Nommer, classer, ordonner est le propre de l’homme. Claudine Friedberg rappelle que « ‘classer est une opération ordinaire de l’esprit humain. Dénommer une plante, mais cela est vrai pour n’importe quel objet, c’est déjà la mettre dans une catégorie et donc la classer’ »324. Le domaine de l’alimentation, que ce soit les matières premières, les productions transformées ou les plats cuisinés, n’échappe pas à cette mise en ordre circonstanciée, qui a davantage été étudiée à propos des plantes et des animaux que des objets matériels.
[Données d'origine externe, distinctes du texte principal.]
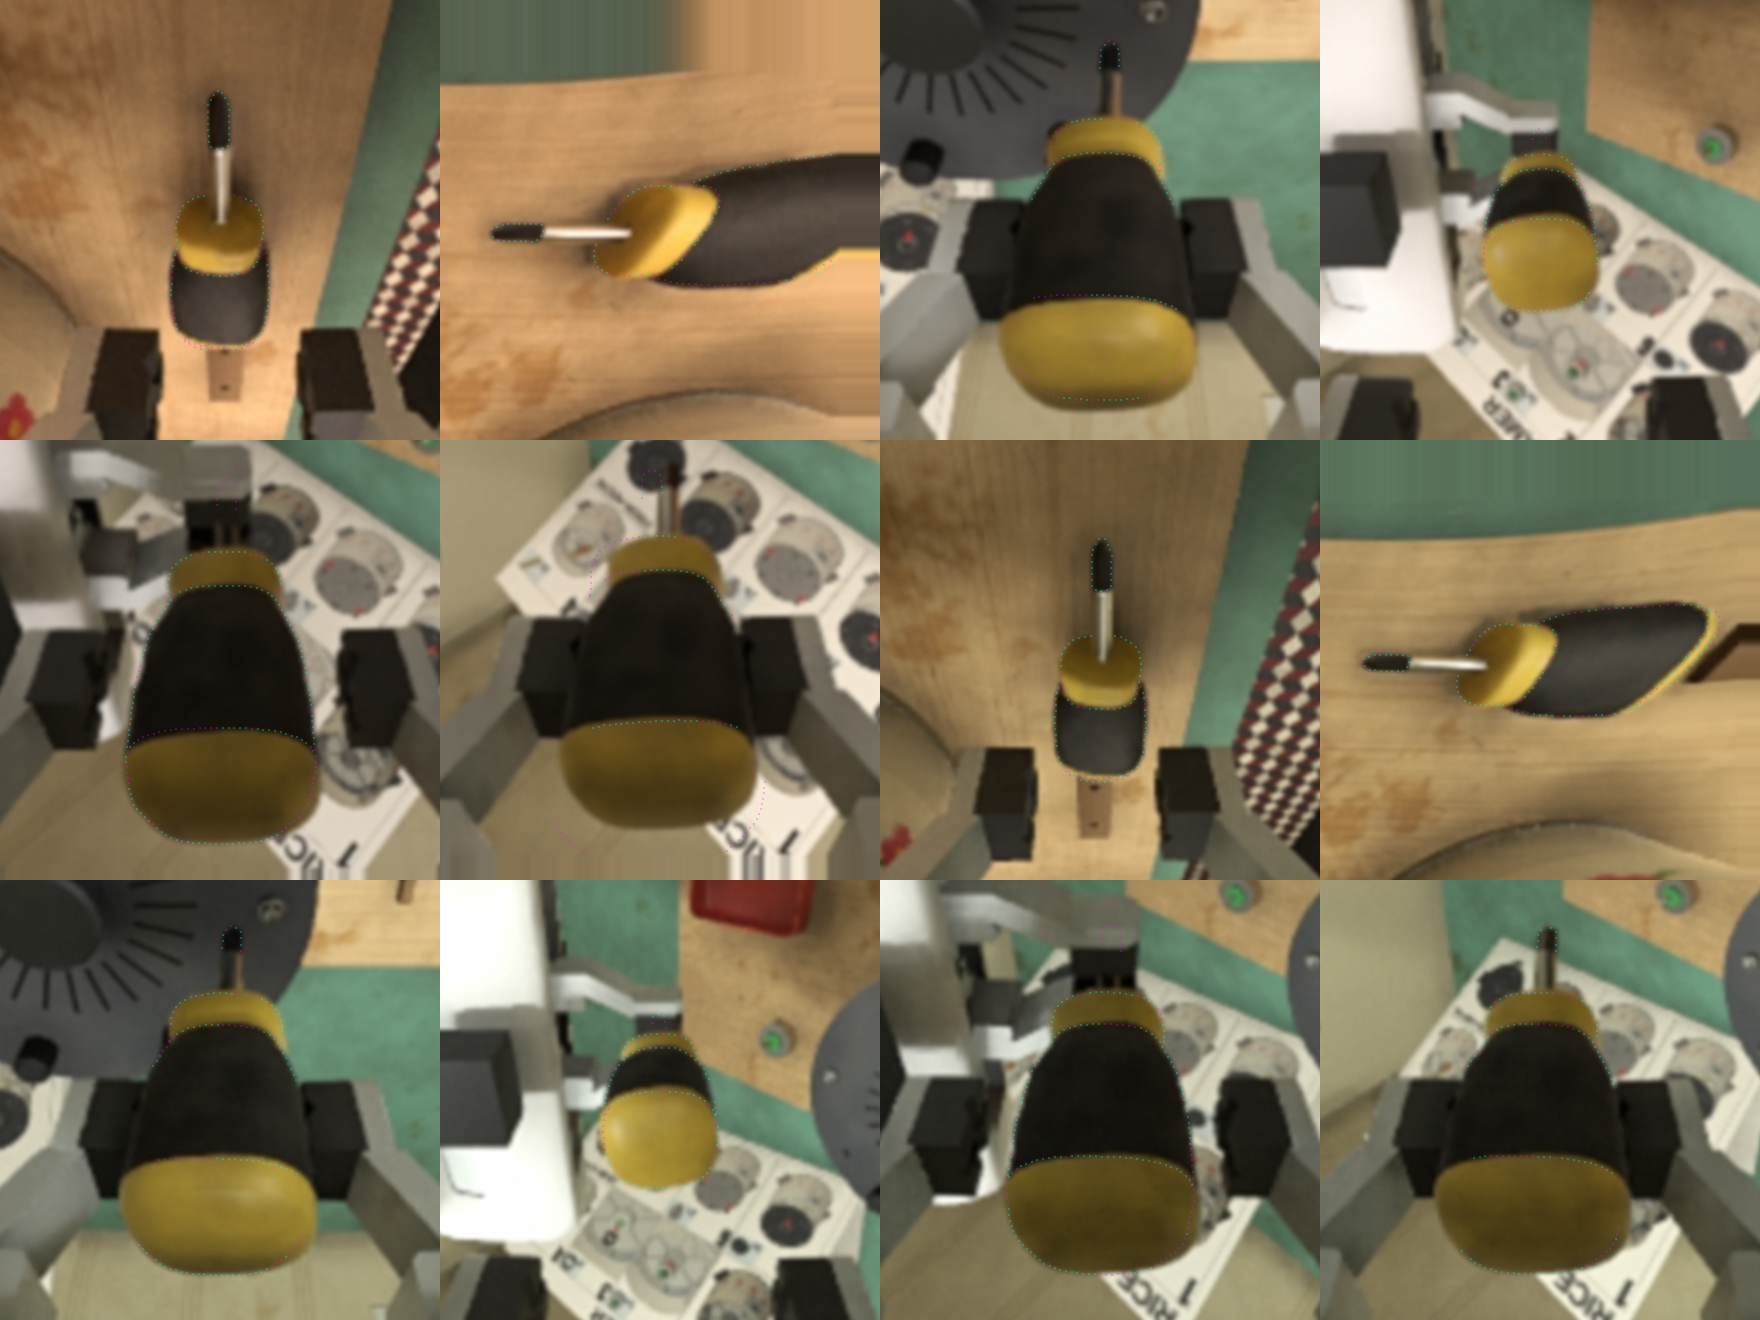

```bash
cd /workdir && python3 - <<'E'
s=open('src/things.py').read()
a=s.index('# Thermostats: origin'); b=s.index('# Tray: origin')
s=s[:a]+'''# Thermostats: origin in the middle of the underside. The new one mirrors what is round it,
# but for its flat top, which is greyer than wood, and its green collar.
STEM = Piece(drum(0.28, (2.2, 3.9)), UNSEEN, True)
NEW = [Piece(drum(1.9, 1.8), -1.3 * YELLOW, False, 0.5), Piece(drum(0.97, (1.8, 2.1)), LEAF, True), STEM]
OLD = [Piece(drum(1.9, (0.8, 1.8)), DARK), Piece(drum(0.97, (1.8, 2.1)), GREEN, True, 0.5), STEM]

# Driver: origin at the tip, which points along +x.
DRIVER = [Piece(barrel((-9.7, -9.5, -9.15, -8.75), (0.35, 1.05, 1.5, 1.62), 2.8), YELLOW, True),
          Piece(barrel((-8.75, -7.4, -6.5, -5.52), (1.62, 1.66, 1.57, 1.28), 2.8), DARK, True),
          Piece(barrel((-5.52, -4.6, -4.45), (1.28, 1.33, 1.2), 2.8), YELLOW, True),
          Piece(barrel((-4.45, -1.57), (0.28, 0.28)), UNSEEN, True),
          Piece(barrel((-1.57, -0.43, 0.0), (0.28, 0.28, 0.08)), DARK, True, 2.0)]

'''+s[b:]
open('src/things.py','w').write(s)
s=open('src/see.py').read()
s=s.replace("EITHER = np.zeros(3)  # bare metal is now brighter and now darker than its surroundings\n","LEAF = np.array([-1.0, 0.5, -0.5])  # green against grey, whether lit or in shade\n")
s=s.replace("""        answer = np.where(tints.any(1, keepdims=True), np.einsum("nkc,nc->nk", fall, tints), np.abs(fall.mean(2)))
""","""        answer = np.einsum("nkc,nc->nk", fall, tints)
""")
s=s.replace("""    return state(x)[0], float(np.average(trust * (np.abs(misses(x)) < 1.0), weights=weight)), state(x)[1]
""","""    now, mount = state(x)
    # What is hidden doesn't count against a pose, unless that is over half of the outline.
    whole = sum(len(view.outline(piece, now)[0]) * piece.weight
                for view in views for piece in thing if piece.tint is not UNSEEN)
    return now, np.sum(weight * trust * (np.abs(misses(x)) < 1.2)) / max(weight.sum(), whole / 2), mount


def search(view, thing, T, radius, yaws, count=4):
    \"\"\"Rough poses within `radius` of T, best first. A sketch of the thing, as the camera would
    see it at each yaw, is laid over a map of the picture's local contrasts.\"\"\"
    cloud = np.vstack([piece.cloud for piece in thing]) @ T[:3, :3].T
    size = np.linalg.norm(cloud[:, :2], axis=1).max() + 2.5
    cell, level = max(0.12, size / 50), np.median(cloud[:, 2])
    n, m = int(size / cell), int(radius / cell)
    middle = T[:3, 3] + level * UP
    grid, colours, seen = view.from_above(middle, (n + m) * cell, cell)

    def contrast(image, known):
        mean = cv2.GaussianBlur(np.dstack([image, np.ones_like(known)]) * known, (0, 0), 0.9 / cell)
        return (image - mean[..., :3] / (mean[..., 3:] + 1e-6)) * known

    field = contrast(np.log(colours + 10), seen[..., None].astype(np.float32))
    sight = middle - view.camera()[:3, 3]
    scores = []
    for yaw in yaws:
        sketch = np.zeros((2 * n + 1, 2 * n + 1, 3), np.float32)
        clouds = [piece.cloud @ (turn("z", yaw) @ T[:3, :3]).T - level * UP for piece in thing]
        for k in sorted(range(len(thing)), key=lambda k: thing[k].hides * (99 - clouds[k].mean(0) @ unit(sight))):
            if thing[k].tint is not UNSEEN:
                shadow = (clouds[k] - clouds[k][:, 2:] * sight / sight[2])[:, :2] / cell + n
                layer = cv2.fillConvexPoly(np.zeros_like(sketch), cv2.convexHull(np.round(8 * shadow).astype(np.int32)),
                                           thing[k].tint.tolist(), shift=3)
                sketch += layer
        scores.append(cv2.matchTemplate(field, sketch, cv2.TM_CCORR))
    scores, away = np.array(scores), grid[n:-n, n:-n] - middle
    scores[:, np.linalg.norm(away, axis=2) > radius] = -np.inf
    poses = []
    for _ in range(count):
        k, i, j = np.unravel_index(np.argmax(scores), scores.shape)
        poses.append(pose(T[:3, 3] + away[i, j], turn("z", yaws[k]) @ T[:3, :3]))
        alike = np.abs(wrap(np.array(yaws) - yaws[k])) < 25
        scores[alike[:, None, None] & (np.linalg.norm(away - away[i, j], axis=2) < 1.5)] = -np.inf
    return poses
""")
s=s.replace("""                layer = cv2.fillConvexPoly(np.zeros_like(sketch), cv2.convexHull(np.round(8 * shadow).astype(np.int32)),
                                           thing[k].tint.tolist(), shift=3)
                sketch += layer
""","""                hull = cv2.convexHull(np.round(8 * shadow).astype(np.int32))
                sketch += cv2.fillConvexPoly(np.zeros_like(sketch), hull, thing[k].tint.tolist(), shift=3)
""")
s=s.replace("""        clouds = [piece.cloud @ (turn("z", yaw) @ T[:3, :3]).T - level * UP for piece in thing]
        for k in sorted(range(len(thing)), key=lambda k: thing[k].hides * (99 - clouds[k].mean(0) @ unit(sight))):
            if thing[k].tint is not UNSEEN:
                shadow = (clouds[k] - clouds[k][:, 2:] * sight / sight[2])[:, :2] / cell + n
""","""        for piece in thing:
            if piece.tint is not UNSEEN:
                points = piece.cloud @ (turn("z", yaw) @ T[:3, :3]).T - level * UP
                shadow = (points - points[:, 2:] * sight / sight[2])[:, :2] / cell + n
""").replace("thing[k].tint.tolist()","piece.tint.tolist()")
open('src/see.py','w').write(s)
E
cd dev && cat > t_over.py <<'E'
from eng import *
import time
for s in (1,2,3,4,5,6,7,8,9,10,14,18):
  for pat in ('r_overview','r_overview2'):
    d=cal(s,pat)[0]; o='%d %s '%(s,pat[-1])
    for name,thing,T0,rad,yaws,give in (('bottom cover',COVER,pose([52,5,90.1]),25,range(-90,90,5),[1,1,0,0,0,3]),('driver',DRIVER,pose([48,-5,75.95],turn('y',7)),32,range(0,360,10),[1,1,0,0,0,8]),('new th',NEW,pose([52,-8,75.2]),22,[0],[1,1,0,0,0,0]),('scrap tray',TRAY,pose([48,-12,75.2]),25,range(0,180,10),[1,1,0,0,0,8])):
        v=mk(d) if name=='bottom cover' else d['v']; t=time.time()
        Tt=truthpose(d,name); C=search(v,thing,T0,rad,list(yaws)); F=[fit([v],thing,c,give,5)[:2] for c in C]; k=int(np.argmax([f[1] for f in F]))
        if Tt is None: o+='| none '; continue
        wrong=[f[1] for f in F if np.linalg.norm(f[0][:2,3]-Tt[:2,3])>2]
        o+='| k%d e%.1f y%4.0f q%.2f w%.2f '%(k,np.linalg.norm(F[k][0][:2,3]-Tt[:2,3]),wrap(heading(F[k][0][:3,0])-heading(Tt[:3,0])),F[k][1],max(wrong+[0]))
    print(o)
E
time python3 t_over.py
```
Au sein de chaque culture, les nourritures font l’objet de classifications populaires, classifications qui « ‘sont le reflet d’opérations rarement explicitées et qui sont exécutées au fur et à mesure des besoins’ »325. L’exemple le plus célèbre de classification alimentaire, celui relevée par Mary Douglas326 dans son ouvrage De la souillure, porte sur les catégories taxinomiques du Lévitique, fondement des interdits alimentaires dans la Bible. « ‘Le processus classificatoire est complexe et combine trois opérations plus ou moins concomitantes et pouvant se succéder dans un ordre indéterminé : identification, dénomination, insertion dans un système de référence pouvant comporter des catégories englobantes’ »327. Comme tout aliment, les productions agricoles et alimentaires locales font l’objet de processus d’identification, de dénomination et de classification complexes.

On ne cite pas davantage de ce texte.